The Autumn issue of TRAVELLER magazine states that there is now a twice-daily hydrofoil service between Dar es Salaam and Zanzibar (fares for non-residents US$ 20 one-way). There is also a boat service 5 times per week (US$ 10) and a new vessel, the ‘Canadian Spirit’, is now serving the southern ports as well as Zanzibar and Pemba.

There is no longer any requirement to cash foreign exchange at the point of entry into Tanzania.

Chinese engineers are back in Tanzania studying the proposed 1,000 – kilometre railway link between Tanga and land-locked Uganda according to the July 15th issue of the AFRICAN ECONOMIC DIGEST. The engineers were in Tanzania to discuss a contract for engineering studies on the proposed line.

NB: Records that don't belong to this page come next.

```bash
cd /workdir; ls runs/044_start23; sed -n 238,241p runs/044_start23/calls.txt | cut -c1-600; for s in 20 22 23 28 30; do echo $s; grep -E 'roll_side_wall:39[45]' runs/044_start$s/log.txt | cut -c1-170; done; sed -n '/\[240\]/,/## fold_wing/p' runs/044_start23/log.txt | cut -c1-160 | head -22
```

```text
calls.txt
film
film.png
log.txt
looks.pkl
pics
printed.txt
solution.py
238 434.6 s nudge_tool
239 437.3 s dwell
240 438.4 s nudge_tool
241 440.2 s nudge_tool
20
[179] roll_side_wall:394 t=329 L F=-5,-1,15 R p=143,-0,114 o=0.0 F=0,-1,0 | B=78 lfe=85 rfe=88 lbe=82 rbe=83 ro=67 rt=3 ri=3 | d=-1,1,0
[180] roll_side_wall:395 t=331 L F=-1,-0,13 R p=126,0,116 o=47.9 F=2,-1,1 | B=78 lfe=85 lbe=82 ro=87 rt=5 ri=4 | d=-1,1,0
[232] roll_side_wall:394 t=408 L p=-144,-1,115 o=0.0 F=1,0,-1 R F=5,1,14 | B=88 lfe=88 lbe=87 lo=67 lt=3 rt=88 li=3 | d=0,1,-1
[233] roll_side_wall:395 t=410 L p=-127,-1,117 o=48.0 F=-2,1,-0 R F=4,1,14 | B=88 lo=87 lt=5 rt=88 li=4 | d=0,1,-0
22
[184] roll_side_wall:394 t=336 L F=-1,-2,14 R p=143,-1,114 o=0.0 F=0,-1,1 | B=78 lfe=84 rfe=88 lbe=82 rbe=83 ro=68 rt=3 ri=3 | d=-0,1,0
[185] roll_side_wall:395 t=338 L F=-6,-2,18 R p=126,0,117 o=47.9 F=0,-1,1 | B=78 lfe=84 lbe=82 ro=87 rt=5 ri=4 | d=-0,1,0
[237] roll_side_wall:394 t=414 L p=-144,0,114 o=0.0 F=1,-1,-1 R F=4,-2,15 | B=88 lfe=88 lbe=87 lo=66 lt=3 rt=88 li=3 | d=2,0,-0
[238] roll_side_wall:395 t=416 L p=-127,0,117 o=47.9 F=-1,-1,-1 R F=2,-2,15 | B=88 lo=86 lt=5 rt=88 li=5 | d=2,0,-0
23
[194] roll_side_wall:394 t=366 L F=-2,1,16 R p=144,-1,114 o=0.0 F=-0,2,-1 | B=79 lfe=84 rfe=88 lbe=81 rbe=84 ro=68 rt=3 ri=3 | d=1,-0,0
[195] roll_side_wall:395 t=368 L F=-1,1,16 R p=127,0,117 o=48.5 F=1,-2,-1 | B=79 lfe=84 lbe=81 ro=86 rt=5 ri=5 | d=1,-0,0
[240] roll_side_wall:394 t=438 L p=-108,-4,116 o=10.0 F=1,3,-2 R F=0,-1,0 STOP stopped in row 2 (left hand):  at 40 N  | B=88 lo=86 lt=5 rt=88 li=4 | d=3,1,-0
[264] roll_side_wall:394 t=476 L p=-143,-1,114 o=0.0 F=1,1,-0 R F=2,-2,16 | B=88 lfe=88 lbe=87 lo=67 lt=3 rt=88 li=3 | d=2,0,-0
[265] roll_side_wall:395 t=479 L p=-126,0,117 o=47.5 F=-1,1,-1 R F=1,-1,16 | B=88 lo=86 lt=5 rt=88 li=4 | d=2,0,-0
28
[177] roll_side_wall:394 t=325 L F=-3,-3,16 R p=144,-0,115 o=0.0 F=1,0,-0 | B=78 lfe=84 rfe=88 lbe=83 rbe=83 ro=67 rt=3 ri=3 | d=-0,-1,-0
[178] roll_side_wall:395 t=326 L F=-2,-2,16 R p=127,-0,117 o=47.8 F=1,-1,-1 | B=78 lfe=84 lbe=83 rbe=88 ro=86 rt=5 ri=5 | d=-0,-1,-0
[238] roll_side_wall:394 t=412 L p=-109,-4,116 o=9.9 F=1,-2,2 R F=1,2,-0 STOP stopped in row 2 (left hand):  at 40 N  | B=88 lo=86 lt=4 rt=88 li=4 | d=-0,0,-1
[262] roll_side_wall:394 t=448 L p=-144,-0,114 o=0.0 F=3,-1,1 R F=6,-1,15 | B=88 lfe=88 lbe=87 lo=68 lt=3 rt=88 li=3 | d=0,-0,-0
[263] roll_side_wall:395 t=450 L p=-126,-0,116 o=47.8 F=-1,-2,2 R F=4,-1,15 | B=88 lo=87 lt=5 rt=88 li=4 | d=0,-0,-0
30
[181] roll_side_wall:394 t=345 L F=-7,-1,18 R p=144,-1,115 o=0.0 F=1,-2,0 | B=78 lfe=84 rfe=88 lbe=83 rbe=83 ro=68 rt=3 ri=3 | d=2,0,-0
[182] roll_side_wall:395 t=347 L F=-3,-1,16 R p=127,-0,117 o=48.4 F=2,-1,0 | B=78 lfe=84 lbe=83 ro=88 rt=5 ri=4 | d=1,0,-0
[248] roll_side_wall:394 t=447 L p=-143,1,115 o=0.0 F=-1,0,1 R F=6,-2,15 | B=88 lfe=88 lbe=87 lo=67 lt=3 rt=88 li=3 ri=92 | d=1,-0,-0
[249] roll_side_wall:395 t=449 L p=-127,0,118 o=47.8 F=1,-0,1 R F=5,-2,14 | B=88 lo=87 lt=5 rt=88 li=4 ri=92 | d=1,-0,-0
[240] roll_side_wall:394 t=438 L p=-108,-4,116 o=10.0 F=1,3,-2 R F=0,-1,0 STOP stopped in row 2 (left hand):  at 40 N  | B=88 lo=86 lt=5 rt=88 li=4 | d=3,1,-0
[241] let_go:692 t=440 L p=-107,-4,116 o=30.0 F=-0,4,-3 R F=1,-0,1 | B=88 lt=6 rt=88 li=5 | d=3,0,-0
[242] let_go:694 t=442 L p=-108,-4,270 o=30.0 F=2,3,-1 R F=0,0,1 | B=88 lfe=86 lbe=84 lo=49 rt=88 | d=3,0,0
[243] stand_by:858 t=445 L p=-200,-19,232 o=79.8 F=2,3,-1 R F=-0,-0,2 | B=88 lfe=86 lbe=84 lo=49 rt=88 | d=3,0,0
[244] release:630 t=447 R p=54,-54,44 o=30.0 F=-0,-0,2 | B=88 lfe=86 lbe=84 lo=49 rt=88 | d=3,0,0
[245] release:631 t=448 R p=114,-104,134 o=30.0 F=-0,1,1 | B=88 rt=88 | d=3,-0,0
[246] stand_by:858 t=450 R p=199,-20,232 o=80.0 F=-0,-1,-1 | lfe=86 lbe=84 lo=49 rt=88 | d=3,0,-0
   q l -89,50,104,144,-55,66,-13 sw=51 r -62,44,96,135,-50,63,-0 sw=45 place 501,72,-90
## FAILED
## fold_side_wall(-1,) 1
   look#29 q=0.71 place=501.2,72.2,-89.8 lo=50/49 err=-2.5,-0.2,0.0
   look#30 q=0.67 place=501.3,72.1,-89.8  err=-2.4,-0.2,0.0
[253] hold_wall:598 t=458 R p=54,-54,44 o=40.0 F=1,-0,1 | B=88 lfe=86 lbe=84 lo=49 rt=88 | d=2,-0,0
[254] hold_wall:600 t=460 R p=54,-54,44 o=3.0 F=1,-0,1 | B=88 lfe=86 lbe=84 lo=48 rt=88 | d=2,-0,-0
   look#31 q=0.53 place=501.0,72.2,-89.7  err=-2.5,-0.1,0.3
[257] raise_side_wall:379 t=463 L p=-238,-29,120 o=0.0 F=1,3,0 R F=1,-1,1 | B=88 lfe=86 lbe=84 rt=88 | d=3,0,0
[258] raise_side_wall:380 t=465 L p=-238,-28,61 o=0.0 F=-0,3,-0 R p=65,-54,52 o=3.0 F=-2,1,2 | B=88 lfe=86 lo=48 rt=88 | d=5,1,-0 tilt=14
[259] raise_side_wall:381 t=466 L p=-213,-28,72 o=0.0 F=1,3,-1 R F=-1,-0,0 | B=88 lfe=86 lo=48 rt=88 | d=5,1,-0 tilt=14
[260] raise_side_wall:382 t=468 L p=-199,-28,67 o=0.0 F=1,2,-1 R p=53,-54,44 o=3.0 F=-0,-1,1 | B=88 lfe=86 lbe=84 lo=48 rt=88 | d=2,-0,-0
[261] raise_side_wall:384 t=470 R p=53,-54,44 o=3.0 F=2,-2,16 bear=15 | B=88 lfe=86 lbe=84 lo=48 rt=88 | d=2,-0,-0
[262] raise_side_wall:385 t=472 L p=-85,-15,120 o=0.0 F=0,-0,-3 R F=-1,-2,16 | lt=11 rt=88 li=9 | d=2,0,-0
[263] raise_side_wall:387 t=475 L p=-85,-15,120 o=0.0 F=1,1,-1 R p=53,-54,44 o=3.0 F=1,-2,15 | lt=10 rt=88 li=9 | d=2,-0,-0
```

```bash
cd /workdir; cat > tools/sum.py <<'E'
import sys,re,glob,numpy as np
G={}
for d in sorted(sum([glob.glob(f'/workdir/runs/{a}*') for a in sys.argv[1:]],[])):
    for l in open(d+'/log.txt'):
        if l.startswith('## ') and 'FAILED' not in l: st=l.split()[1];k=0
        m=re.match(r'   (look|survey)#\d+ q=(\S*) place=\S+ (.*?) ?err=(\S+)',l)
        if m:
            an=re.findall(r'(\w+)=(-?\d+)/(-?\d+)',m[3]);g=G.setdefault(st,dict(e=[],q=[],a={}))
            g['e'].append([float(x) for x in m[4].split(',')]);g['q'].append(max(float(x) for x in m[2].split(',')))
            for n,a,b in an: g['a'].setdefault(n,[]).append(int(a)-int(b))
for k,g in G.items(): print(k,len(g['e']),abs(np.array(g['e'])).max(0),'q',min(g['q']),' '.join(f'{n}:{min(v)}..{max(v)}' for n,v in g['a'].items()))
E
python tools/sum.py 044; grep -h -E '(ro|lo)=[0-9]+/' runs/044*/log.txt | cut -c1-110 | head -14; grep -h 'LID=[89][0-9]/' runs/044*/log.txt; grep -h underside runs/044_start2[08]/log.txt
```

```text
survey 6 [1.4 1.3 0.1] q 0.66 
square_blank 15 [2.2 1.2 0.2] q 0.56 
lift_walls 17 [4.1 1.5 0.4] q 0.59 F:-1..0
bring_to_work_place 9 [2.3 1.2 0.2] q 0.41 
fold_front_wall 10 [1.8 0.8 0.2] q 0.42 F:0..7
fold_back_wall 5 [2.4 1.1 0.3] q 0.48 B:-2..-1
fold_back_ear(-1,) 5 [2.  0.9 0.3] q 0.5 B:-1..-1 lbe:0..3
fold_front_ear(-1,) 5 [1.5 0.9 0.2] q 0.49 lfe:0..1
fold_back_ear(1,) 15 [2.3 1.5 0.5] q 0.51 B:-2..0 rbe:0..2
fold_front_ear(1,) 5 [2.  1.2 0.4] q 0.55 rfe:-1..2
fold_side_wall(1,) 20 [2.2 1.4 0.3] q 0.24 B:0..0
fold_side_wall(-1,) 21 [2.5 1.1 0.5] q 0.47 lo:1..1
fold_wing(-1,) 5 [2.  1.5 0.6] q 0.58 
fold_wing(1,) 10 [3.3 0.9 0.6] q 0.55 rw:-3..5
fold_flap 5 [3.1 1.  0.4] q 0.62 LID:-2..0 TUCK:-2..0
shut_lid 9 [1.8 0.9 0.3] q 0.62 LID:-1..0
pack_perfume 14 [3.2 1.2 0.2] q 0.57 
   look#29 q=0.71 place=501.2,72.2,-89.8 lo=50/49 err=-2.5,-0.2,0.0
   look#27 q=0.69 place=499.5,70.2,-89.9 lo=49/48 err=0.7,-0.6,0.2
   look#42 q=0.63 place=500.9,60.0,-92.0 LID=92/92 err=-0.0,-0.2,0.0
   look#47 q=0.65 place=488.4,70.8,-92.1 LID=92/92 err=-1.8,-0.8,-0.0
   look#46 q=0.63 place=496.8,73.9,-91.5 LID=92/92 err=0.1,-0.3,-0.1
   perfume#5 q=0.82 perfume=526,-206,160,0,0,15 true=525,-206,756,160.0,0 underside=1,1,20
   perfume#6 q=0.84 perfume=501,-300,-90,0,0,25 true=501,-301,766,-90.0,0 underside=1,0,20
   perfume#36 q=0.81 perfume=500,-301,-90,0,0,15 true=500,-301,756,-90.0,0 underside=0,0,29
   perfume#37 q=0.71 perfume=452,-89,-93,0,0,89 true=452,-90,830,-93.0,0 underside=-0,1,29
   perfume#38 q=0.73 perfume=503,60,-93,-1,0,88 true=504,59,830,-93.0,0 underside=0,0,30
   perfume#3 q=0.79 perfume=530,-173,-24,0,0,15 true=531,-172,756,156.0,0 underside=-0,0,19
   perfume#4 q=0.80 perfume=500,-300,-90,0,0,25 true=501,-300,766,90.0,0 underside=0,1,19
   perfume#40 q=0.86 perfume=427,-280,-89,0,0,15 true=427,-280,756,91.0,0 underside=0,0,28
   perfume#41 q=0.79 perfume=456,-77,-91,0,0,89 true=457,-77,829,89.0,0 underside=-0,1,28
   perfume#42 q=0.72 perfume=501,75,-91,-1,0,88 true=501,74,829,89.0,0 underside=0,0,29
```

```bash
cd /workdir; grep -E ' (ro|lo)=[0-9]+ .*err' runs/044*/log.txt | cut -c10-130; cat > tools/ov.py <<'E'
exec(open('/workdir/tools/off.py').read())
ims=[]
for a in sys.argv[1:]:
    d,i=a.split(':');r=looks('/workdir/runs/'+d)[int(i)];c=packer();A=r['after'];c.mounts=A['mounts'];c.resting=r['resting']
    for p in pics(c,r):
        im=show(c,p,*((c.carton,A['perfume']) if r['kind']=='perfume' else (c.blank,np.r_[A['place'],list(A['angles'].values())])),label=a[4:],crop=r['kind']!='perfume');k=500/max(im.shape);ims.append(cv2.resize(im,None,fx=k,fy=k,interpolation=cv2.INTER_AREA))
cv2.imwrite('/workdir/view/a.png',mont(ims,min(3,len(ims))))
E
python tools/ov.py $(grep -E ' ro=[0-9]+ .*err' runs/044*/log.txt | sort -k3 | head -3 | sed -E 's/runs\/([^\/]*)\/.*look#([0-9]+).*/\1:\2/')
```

70-year-old Chief Abdulla Said Fundikira who was at one time Tanganyika’s Minister for Legal Affairs and who has been in the political wilderness for 28 years now feels that his time has come. Writing in the INDEPENDENT (August 8 ) Richard Dowden quoted the Chief, who was visiting London, as having written as follows in 1963: “I am no supporter of your proposed one-Party system for which you have, even before obtaining a mandate for it from the electors, laid foundations….I therefore tender my resignation from the Party and its parliamentary association”. He had felt that the one-party state was never necessary in Tanzania because the country already had a de facto one-party state and there was a culture of tolerance.
After the one-party state had been declared Chief Fundikira became Chairman of East African Airlines and went to live in Kenya. ‘It was in no sense exile” he said and pointed out that President Nyerere had supported his appointment. They had remained on good personal terms but politically they remained deeply opposed. “Nyerere was vicious with his one-party state…the leaders of the small parties were detained, jailed or sent into internal exile. Everything was subordinated to the Party”. The article went on to state that Mr Fundikira was now Chairman of a Trust set up to launch a nationwide education campaign on multi-party democracy and a National Committee for Constitutional Reform had also now been set up.